Frequency is defined as the number of vibrations per unit second by a body in periodic motion. It has SI unit Hertz (Hz) or ${{s}^{-1}}$. Tension is a force and has unit $N$. $n$, the number of harmonics does not have any unit.

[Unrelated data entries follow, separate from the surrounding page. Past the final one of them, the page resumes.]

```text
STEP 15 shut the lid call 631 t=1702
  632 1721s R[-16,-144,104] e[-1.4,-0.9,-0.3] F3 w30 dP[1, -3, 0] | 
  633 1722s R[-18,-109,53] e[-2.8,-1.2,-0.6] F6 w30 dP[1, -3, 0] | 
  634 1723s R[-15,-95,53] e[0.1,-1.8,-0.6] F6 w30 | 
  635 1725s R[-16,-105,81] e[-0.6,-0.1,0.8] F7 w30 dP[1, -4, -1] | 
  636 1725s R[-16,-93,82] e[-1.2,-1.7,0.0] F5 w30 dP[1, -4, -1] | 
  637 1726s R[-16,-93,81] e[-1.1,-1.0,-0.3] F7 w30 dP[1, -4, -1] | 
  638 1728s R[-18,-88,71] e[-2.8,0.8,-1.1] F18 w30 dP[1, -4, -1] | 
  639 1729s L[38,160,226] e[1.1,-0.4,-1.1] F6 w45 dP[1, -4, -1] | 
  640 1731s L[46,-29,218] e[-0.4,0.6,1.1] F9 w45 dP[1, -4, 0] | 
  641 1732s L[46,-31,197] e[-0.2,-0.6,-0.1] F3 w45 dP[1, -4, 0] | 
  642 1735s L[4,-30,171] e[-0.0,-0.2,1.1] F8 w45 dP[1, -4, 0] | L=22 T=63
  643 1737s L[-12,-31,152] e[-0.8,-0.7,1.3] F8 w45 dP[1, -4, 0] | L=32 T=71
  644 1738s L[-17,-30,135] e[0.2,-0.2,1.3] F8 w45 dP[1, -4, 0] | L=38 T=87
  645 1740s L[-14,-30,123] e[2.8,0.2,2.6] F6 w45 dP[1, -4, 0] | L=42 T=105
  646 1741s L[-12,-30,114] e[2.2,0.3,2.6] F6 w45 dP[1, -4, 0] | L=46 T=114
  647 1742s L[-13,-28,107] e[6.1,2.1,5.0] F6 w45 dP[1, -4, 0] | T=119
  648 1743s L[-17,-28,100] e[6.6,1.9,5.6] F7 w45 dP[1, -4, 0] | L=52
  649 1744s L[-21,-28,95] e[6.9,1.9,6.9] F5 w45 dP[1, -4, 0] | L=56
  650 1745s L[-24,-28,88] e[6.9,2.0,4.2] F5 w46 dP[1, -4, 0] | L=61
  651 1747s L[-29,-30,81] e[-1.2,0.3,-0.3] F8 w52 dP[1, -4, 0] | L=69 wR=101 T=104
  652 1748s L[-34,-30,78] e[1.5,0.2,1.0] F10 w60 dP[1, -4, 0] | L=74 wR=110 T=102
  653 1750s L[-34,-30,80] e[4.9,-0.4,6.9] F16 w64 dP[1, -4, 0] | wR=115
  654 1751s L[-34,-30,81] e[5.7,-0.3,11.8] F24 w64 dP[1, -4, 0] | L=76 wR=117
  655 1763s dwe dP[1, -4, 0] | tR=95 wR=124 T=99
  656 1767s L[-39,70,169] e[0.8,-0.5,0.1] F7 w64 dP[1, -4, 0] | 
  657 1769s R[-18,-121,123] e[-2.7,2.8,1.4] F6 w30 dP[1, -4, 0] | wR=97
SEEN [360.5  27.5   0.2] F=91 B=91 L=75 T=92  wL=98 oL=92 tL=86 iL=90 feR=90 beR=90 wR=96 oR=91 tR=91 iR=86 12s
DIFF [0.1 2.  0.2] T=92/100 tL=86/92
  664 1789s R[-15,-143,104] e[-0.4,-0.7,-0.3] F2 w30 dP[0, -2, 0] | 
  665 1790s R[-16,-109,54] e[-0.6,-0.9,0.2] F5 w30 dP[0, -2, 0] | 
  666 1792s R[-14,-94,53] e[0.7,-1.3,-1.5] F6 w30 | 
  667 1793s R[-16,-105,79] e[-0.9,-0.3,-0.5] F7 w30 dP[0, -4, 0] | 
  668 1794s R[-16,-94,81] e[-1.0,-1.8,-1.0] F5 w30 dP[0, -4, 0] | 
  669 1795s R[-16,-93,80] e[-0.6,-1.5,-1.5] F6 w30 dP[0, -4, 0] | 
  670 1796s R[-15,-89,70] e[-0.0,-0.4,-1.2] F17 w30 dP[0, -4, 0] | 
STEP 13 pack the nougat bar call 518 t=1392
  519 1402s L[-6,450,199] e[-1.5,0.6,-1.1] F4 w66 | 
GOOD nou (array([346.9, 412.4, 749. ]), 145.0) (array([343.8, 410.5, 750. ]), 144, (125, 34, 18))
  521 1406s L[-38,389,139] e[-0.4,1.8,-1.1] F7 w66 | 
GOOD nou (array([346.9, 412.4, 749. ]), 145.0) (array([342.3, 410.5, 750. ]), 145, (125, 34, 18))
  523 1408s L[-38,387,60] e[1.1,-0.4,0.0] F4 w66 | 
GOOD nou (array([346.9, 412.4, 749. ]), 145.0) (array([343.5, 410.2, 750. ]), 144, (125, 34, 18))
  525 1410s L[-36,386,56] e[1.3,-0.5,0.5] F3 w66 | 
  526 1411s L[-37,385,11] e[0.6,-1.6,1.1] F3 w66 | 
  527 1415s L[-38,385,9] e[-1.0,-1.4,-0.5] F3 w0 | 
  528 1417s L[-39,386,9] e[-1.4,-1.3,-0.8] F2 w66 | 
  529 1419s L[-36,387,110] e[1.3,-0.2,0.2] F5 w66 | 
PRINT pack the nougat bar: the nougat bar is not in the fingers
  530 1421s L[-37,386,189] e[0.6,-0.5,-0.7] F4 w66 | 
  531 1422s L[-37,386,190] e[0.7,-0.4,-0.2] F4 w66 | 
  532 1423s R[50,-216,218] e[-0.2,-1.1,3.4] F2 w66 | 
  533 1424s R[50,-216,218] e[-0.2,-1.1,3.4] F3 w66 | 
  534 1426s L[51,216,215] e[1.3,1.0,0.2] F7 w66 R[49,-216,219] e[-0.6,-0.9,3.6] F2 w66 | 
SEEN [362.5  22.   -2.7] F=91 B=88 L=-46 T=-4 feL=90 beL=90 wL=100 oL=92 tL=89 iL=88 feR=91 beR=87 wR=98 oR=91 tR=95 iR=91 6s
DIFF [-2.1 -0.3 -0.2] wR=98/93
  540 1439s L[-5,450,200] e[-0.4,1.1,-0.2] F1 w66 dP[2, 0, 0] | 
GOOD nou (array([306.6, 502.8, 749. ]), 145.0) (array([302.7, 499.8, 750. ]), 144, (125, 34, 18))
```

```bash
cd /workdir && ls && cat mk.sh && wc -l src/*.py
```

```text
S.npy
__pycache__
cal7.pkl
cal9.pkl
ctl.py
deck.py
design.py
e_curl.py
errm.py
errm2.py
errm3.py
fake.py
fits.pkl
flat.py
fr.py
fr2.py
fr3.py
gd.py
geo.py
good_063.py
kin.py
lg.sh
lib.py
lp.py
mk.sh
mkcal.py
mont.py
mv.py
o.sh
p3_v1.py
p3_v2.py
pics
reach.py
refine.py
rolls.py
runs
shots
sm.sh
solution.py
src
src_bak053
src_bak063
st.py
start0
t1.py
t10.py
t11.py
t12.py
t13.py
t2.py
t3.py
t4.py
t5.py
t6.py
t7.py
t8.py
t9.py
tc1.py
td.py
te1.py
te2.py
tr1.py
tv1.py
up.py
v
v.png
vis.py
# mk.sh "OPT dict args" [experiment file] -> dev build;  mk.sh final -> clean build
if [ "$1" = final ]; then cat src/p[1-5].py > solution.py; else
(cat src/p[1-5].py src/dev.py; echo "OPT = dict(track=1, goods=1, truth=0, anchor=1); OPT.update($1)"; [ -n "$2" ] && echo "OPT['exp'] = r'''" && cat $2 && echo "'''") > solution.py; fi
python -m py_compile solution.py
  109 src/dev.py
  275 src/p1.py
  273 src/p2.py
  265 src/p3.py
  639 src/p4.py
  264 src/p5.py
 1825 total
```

Dimensional formula can be derived by substituting the dimensional formula of all other quantities in expression of $m$.

Formula used:
$m=\dfrac{{{n}^{2}}T}{4{{L}^{2}}{{f}^{2}}}$

Complete step by step answer:
We are provided with the frequency of vibrations of a string as
$f=\dfrac{n}{2L}\sqrt{\dfrac{T}{m}}$
We first obtain expression for $m$by squaring and rearranging the terms in the given equation.
$m=\dfrac{{{n}^{2}}T}{4{{L}^{2}}{{f}^{2}}}$
In this expression, $n$ is the number of harmonics and is dimensionless. $T$ is tension in the string which is a kind of force, hence, it has dimensions of force. Now as we know, force acting on the moving object is the product of its mass ($m$) and the acceleration ($a$).
Therefore,
$\vec{F}=m\vec{a}$
We know that the dimension of mass is [${{\text{M}}^{1}}$] and dimension of acceleration ($a$) is [${{\text{L}}^{1}}{{\text{T}}^{-2}}$]. Therefore, dimension of force is [${{\text{M}}^{1}}{{\text{L}}^{1}}{{\text{T}}^{-2}}$].
$L$is the length of the string thus has dimension of length i.e. $[{{M}^{0}}{{L}^{1}}{{T}^{0}}]$
$f$ is the frequency and has dimension $[{{T}^{-1}}]$
Now we substitute these dimensions in expression of $m$and get
Dimensional formula of $m=\dfrac{{{[{{M}^{0}}{{L}^{0}}{{T}^{0}}]}^{2}}[ML{{T}^{-2}}]}{{{[{{M}^{0}}{{L}^{1}}{{T}^{0}}]}^{2}}{{[{{M}^{0}}{{L}^{0}}{{T}^{-1}}]}^{2}}}$
On simplifying this, we get
$[m]=[M{{L}^{-1}}{{T}^{0}}]$
Hence, option C is correct.

Note:
Students should read the question carefully, especially the symbols’ meaning given in the questions. Many times symbols used in question are different from their usual meanings.
As an example, students can confuse $T$ with time period. $m$ can also be confused with mass as it is often used to represent mass of a substance, which has dimensional formula $[M{{L}^{0}}{{T}^{0}}]$.